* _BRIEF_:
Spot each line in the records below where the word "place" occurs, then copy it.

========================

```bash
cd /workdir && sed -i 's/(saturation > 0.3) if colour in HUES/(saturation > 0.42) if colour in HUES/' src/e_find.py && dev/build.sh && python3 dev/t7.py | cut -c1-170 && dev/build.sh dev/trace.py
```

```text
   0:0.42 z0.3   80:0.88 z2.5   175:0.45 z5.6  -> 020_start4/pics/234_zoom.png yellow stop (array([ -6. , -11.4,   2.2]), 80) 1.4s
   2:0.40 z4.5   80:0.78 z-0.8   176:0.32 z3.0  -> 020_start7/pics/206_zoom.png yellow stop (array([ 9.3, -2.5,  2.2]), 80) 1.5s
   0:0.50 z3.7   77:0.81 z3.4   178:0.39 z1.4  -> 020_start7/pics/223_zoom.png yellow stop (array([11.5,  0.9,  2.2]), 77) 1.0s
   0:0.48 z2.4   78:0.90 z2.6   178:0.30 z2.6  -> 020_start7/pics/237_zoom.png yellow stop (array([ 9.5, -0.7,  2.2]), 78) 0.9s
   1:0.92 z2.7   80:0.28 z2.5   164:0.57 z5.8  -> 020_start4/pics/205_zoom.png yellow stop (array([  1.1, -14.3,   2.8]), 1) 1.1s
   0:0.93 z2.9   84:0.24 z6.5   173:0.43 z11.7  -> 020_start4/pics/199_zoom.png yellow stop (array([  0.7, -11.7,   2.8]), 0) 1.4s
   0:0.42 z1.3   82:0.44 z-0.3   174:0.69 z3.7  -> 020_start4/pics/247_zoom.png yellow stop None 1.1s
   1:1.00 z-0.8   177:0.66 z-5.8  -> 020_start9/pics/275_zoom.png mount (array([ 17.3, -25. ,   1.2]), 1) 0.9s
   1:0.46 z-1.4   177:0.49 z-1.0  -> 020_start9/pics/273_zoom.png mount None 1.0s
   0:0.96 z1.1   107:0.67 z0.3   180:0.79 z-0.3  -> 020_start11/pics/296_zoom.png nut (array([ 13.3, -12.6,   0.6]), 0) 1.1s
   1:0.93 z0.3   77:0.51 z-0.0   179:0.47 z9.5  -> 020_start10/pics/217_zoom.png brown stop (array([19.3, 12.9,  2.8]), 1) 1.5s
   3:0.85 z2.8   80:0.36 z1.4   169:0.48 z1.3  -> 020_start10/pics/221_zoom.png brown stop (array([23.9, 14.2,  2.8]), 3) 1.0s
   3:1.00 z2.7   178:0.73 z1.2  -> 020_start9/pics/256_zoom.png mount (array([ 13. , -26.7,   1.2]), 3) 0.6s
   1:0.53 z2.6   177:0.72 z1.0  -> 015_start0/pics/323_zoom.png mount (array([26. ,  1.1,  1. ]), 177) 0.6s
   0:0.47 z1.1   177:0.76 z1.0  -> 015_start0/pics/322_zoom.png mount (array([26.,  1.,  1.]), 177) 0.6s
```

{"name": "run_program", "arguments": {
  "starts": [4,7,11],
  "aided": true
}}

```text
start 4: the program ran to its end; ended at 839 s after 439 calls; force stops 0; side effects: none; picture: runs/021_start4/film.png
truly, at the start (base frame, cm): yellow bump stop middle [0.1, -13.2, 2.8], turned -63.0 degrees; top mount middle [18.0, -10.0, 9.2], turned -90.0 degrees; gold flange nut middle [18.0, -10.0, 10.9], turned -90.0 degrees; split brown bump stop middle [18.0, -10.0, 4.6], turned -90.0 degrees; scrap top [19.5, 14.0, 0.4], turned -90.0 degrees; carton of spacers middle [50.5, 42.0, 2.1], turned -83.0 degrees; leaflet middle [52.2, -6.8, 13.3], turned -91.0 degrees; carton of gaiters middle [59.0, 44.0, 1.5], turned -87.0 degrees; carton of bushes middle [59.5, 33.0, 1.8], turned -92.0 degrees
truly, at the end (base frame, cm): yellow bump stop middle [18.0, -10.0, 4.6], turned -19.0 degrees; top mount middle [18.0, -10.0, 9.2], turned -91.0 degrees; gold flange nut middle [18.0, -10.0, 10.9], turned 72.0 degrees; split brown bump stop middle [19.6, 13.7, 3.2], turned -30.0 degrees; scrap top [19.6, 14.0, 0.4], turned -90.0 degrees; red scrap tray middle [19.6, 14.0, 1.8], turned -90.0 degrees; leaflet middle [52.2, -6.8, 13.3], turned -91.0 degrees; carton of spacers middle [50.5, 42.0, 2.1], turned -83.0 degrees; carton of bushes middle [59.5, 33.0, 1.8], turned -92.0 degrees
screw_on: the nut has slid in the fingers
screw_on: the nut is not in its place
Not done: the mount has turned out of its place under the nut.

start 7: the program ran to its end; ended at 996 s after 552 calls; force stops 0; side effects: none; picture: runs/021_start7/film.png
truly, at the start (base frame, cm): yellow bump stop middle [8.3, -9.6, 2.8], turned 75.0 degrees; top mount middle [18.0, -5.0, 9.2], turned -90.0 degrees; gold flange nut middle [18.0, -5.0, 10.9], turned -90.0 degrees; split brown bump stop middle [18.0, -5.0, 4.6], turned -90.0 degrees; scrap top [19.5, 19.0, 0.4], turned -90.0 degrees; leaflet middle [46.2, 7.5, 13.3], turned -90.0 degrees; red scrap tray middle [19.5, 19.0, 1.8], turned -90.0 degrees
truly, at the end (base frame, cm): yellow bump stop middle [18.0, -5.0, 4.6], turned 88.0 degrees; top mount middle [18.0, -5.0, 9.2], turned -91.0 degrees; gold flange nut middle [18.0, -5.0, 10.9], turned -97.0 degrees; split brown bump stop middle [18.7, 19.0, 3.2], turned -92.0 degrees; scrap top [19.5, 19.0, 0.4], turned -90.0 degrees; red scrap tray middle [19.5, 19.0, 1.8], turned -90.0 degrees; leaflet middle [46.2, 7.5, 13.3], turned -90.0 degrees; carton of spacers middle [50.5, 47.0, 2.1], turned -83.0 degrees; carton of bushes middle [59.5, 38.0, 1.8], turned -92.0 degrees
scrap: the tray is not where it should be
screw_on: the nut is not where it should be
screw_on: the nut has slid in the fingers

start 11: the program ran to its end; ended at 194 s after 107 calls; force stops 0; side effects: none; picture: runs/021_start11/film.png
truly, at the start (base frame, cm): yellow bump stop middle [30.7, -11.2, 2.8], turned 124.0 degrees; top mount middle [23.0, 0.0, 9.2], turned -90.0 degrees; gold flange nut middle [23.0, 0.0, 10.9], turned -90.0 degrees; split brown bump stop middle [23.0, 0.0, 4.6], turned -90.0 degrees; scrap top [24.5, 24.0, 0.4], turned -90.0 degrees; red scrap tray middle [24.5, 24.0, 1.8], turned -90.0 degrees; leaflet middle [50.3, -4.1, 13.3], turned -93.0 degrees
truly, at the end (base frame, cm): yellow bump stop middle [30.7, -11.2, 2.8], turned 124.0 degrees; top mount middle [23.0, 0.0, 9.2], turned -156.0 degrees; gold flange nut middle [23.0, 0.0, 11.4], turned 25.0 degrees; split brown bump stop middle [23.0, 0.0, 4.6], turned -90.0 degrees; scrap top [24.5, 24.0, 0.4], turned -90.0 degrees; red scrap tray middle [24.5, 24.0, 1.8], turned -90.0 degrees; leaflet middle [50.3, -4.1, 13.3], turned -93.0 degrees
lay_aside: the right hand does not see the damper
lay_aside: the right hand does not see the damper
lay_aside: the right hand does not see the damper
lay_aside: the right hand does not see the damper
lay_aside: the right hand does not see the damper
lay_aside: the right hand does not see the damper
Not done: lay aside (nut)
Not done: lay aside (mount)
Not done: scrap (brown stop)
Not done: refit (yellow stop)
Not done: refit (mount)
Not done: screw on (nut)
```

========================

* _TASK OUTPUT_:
screw_on: the nut is not in its place
Not done: the mount has turned out of its place under the nut.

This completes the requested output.